Today, Jody can barely believe it when she gives her age. "I don't feel 30," she said. "It's hard to believe. I still feel 20."

 

Five years ago, she married Flower Mound firefighter and paramedic Tim Mackling.

 

So Jody is all grown up now, but she's still impressing people with her upbeat spirit and growing list of accomplishments.

 

Back when she was an 8-year-old patient at Children's Medical Center, she set her sights on returning there one day as a nurse.

 

For anyone else, that might have faded away as a childhood fancy. But not for Jody.

 

She actually landed a job at Children's as a radiology file clerk while still in college. She worked her way up to nurse's aide.

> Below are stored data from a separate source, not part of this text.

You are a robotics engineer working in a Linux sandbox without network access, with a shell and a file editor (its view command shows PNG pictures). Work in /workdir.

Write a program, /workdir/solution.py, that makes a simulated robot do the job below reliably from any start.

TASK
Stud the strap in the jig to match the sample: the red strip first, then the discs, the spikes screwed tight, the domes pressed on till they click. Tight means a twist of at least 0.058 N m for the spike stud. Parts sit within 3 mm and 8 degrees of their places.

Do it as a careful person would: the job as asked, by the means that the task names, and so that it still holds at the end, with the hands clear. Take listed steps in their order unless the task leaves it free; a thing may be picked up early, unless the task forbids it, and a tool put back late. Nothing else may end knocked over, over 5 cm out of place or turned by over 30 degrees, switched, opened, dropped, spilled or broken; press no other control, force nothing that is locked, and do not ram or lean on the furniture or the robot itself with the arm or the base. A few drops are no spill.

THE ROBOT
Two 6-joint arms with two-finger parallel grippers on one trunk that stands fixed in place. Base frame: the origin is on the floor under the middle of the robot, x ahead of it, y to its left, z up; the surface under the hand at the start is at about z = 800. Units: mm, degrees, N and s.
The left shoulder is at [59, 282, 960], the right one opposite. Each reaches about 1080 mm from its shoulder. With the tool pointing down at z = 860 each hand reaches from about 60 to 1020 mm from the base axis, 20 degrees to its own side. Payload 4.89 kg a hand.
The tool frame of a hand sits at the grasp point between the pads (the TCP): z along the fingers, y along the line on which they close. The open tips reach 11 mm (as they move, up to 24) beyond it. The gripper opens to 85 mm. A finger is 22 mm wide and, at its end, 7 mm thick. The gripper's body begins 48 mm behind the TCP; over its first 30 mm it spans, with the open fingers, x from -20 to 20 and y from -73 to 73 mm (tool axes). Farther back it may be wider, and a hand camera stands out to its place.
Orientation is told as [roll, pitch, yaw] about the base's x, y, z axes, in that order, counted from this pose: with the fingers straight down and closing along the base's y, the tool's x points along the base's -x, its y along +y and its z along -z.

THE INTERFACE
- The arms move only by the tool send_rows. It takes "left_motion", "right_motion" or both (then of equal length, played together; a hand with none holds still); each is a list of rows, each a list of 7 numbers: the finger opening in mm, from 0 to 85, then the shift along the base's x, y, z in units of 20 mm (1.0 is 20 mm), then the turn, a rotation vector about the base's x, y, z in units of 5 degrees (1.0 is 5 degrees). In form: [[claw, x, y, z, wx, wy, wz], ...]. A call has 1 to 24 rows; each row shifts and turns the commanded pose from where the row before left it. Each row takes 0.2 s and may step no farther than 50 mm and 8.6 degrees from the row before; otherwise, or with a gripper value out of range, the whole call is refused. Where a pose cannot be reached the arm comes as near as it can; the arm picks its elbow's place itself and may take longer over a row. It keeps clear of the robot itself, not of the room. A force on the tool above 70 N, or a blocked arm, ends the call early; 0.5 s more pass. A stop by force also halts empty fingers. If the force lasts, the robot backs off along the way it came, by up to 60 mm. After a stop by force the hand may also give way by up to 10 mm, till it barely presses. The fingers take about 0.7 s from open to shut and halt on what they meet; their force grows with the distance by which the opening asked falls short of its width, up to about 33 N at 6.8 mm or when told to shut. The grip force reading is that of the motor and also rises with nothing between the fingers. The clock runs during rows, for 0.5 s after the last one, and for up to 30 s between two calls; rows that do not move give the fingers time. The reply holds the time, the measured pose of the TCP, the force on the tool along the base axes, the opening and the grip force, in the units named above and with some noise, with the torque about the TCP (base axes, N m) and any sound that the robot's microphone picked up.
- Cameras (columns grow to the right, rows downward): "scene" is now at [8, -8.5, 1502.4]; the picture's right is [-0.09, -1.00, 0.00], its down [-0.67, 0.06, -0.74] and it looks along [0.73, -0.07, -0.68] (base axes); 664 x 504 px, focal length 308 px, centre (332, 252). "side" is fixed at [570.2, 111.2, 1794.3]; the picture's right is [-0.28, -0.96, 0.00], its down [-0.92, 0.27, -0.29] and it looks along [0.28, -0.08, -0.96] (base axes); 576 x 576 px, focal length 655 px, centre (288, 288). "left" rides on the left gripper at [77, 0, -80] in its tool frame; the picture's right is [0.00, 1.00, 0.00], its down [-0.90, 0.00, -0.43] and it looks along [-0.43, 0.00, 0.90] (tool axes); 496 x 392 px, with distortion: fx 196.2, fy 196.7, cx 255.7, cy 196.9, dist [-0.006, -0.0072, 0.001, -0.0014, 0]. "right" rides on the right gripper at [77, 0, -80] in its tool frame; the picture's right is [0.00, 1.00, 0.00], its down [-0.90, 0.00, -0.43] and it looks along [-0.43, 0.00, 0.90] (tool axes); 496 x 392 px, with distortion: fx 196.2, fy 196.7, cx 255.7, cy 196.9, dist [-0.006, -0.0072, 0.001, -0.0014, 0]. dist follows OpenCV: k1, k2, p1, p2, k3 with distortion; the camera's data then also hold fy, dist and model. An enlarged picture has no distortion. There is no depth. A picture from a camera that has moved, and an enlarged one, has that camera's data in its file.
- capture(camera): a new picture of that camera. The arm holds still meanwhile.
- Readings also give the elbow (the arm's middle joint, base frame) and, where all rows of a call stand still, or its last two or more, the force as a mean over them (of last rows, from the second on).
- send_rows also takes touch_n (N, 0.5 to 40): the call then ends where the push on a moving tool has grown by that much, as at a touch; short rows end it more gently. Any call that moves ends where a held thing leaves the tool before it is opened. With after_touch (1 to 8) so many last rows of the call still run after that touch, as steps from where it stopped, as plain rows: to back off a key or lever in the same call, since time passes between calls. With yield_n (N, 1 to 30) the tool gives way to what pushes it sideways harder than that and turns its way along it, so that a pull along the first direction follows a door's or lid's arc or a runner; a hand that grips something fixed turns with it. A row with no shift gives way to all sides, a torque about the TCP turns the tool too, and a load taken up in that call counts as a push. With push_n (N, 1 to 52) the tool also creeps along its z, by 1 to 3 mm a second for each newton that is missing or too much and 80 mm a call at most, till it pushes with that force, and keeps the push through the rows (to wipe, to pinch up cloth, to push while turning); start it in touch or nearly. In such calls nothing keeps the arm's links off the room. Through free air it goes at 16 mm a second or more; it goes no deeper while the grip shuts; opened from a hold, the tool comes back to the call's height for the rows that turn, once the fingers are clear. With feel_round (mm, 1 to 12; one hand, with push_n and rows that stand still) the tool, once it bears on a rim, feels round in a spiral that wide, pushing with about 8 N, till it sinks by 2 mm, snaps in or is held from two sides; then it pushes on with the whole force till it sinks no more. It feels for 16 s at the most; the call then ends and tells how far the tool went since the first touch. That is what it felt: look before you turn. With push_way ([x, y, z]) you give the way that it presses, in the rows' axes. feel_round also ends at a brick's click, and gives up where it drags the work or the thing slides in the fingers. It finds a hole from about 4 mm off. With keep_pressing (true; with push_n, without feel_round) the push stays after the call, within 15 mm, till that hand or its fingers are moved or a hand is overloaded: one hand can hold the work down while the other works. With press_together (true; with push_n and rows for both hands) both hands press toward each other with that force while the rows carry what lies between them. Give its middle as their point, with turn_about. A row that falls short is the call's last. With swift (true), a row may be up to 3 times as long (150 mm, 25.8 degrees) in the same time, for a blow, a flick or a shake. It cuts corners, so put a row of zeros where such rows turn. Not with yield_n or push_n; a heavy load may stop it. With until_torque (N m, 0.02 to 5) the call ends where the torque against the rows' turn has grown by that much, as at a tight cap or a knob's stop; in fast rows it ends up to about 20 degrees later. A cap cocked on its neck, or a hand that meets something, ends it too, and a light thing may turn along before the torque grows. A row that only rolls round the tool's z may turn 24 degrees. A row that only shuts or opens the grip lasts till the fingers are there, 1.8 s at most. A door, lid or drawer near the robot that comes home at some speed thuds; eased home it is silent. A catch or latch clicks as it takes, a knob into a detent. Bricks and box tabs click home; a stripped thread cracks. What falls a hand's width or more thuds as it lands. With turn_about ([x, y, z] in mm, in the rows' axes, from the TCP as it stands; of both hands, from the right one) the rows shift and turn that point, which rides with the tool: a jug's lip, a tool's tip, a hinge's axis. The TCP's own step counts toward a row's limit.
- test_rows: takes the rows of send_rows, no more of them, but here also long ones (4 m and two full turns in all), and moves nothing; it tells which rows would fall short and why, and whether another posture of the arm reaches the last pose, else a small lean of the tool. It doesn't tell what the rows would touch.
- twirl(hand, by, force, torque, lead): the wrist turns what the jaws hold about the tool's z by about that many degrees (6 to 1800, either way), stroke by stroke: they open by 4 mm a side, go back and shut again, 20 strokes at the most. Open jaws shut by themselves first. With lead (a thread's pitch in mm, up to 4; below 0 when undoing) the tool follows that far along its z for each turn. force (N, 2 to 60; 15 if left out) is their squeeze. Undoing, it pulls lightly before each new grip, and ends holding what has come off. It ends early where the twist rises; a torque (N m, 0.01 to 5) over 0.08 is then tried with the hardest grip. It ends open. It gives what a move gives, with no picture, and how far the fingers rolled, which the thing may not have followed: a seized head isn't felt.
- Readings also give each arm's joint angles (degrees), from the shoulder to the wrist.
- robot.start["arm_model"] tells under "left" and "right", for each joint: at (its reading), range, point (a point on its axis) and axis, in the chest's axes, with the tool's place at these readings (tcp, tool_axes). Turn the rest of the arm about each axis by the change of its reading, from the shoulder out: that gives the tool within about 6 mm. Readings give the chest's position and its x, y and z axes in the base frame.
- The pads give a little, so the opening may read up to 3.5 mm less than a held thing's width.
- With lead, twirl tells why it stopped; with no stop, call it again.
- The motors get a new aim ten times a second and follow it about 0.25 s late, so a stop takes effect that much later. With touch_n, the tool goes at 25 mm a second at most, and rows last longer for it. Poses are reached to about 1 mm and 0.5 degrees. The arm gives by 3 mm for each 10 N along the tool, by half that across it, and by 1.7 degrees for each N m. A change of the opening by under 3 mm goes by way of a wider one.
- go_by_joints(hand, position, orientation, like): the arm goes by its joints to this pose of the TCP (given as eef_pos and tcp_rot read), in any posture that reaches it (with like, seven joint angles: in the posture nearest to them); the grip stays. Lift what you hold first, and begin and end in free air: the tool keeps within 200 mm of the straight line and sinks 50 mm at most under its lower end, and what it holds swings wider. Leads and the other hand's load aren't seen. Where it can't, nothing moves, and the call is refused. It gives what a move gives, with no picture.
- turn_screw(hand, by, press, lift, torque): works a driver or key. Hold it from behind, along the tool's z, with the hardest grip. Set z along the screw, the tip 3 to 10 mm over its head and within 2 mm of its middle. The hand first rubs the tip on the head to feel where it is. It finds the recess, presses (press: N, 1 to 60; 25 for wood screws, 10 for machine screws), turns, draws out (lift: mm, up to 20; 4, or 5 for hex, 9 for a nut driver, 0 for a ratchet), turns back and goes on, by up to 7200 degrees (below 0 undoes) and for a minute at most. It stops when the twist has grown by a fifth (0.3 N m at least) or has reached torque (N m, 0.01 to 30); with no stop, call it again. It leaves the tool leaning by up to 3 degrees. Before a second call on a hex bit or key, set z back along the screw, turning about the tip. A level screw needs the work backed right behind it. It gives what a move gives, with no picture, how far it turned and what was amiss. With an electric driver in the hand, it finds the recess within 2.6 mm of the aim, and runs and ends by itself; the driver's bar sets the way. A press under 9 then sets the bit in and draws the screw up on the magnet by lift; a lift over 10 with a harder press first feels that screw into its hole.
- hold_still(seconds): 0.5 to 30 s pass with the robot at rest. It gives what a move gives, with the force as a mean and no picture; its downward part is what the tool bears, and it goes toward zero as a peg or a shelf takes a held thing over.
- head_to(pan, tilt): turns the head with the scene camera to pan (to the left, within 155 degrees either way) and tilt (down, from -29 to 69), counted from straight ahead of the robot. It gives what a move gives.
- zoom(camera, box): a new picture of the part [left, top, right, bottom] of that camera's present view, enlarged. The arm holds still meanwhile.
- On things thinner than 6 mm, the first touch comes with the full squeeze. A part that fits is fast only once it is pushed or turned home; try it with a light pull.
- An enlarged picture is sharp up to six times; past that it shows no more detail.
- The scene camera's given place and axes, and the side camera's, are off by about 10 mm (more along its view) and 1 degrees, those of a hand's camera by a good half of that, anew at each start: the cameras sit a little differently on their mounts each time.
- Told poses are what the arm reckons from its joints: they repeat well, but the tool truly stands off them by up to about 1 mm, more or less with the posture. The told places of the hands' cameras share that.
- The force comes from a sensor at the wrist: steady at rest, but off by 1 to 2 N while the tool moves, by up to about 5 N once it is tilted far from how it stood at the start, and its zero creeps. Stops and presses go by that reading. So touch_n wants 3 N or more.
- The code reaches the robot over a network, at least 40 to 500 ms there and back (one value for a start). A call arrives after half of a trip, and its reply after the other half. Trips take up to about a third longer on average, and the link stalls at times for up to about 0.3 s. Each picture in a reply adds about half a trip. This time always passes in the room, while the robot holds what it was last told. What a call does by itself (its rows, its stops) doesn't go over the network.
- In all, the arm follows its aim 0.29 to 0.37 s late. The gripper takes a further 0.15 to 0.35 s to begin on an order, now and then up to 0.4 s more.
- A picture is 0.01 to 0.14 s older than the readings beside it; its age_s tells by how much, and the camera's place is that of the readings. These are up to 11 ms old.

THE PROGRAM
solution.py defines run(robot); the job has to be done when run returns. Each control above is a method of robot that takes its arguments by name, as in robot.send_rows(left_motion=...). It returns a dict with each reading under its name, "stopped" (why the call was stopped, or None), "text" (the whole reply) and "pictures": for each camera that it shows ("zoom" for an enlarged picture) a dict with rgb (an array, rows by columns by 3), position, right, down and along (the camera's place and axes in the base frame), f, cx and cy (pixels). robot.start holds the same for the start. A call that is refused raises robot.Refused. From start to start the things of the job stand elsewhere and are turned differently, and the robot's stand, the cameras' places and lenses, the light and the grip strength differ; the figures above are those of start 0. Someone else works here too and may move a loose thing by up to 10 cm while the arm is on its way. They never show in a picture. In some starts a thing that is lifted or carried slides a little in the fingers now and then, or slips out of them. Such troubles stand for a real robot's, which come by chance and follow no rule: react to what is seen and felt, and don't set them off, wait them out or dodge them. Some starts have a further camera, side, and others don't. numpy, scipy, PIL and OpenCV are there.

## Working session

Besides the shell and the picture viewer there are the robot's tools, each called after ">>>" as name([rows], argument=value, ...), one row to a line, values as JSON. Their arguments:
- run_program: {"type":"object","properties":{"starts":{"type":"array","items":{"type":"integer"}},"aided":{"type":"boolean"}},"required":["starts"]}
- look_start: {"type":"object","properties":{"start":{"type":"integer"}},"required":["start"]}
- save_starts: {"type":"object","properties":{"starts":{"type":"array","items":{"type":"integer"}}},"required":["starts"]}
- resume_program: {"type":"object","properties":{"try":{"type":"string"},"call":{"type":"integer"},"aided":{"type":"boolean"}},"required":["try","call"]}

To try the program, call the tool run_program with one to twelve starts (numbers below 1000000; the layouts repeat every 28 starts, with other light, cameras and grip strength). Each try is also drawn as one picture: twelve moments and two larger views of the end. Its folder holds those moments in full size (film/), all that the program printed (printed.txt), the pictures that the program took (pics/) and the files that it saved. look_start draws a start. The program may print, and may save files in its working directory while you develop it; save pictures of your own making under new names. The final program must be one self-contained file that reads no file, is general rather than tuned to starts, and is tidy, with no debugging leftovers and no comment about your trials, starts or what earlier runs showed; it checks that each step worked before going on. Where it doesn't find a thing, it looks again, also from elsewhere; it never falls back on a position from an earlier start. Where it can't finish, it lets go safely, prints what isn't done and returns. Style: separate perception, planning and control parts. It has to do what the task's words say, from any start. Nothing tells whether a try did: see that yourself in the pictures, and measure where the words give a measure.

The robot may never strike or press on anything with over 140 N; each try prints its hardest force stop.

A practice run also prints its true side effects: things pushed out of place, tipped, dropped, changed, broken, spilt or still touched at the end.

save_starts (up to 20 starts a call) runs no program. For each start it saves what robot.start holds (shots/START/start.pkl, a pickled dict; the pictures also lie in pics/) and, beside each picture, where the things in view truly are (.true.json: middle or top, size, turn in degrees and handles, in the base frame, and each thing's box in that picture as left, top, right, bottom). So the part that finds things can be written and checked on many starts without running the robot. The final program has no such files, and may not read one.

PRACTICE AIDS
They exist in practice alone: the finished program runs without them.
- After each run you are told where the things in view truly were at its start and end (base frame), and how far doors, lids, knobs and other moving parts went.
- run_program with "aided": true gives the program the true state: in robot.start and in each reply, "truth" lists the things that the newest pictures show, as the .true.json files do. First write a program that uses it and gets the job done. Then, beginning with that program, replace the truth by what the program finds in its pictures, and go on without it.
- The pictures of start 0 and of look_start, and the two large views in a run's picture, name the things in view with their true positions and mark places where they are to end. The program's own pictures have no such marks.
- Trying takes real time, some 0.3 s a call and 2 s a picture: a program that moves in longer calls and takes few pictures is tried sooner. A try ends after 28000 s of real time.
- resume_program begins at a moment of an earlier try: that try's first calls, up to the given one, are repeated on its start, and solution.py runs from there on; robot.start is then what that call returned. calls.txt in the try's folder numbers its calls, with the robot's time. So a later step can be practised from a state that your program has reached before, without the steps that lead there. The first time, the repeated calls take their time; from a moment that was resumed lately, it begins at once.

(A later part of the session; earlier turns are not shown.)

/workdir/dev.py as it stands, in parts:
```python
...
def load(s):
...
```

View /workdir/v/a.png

Then, when she graduated, she went to work at Children's as a full-fledged registered nurse.

 

But she wasn't done yet. She went on to earn a master's degree in nursing and certification as a nurse practitioner.

 

She now works on a specialized team in the gastroenterology department at Children's. And she continues her studies for advanced certification in acute pediatric care.

 

"Oh, she's fabulous," said nurse practitioner Barbie Drews, who was one of Jody's transplant nurses 22 years ago and now works alongside her on the same team at Children's.

 

"She's so smart. She has done all this herself," Ms. Drews said. "There's something in her that is a survivor.

 

"And," she added, "sometimes it's shocking to turn around and look at her now and see that little smile I remember from when she was 8."

 

In her sweet, demure way, Jody shrugs off acclaim over her life story. "It seems so ordinary to me. It just seems normal," she said.

 

And maybe part of her secret is that, even in the midst of such childhood hardship, she still felt happy and hopeful.

 

She credits her grandparents with that. "They were just wonderful, salt-of-the-earth people. They taught good basic values like hard work and being happy with what you have, even if it might not be much," she said.

 

Odd as it sounds, she says her liver failure was the best thing that ever happened to her – introducing her to a wider world and instilling that dream to be a nurse.

 

"If not for that, chances are I'd still be in Bowie, working at the Dairy Queen," she laughed.

 

For Jody, it may seem just an ordinary life. But for others, it's an inspiration.

 

"Because of her," said Ms. Drews, "we know anything is possible."